How Romney and Bain screwed Italy


Italy? Never heard of it.
From Bloomberg:

Mitt Romney skipped Italy on his swing through Europe. That was probably prudent.

That's because Bain Capital, under Romney as chief executive officer, made about $1 billion in a leveraged buyout 12 years ago that remains controversial in Italy to this day. Bain was part of a group that bought a telephone-directory company from the Italian government and then sold it about two years later, at the peak of the technology bubble, for about 25 times what it paid. 

Bain funneled profits through subsidiaries in Luxembourg, a common corporate strategy for avoiding income taxes in other European countries, according to documents reviewed by Bloomberg News. The buyer, Italy's biggest telephone company, now has a total market value less than what it paid Bain and other investors for the directory business.

In Italy, the deals have spurred at least three books, separate legal and regulatory probes and newspaper columns alleging investors made a fortune at the expense of Italian taxpayers.

*****

Romney himself probably earned more than $50 million, and possibly as much as $60 million from the Italian directory sale of Seat Pagine Gialle SpA, according to a person familiar with the matter. The deal turned into one of the biggest windfalls of his tenure.

*****

"Mitt Romney and Bain played the role of successful financial speculators at the peril of the Italian government and the small stock-market investors who were burned by the sharp decline in Seat (PG) shares," said Giovanni Pons, a journalist for la Repubblica and co-author of "L'Affare Telecom" (2002), which recounts details of the Bain deal.

Okay, a few things:

First, while this may all have been "in full compliance with all tax and reporting requirements in Italy, Europe, the U.S. and the resident countries of other investors," as Bain contends, this matter provides yet more insight into just what Romney means when he says he has the sort of business expertise that qualifies him to be president. Other than being a one-term governor, what else has he done other than tear companies apart for profit, channelling said profit into tax shelters (just as Romney himself has put money in places like Switzerland and the Cayman Islands)?

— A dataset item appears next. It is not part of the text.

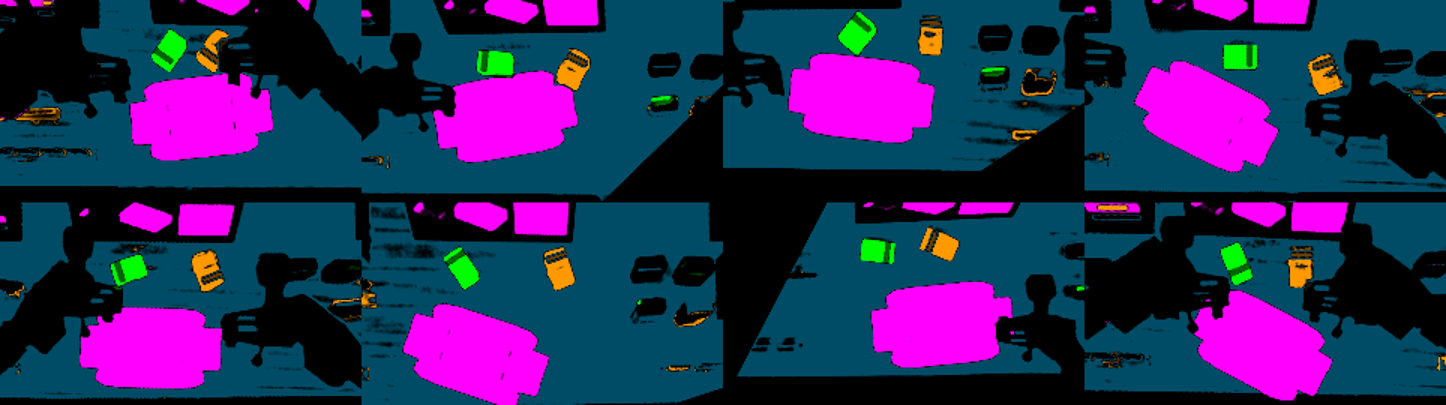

And how would that translate to federal fiscal and economic policy? (Though Romney's plan seems to be merely to cut taxes on the rich, like himself, while hoping for a massive global economic recovery for which he would take credit.)

Second, Italy, and Italian policy, is very much to blame for what happened:

The sale of the government's directory business is "a dark chapter in the country’s privatization history, one that has hurt Italians deeply," said Bernardo Bortolotti, an economics professor at Turin University who advised the Italian Treasury on asset sales from 2002 through 2005. "It was a mistake from the start, damaged by a lack of transparency and the use of offshore funds."

The Italian government didn't have to sell the business, just as it didn't have to adopt privatization -- and embrace "neo-liberalism" -- as official policy. (It is again planning to sell off various public assets, apparently having learned nothing from history, dooming itself once more.)

Romney and Bain took advantage of the situation and profited immensely. This is not to excuse them. Even if what they did was legal, it certainly stretches the bounds of ethics. But the point is that Italy allowed itself to be taken advantage of. Or, I should say, the Italian government. And while Romney made off with tens of millions, Italy is still struggling economically and the Italian people, who were screwed over in the deal, remain the true victims of this madness.

Third, Bain sold the business in 2000, one year after Romney supposedly stepped down to go run the Salt Lake Olympics. Bloomberg reports that he was "personally involved in the deal at various points, including the initial decision to invest." So... was he still involved after 1999? He made tens of millions of dollars. Does it make any sense that he just walked away from this huge money-making deal when he stepped aside? Was everything in place for the sale prior to his departure? And/or did he continue to take an active interest in the deal after that?

Questions, questions. Romney will no doubt do his utmost to avoid having to provide the answers -- truthful answers, that is.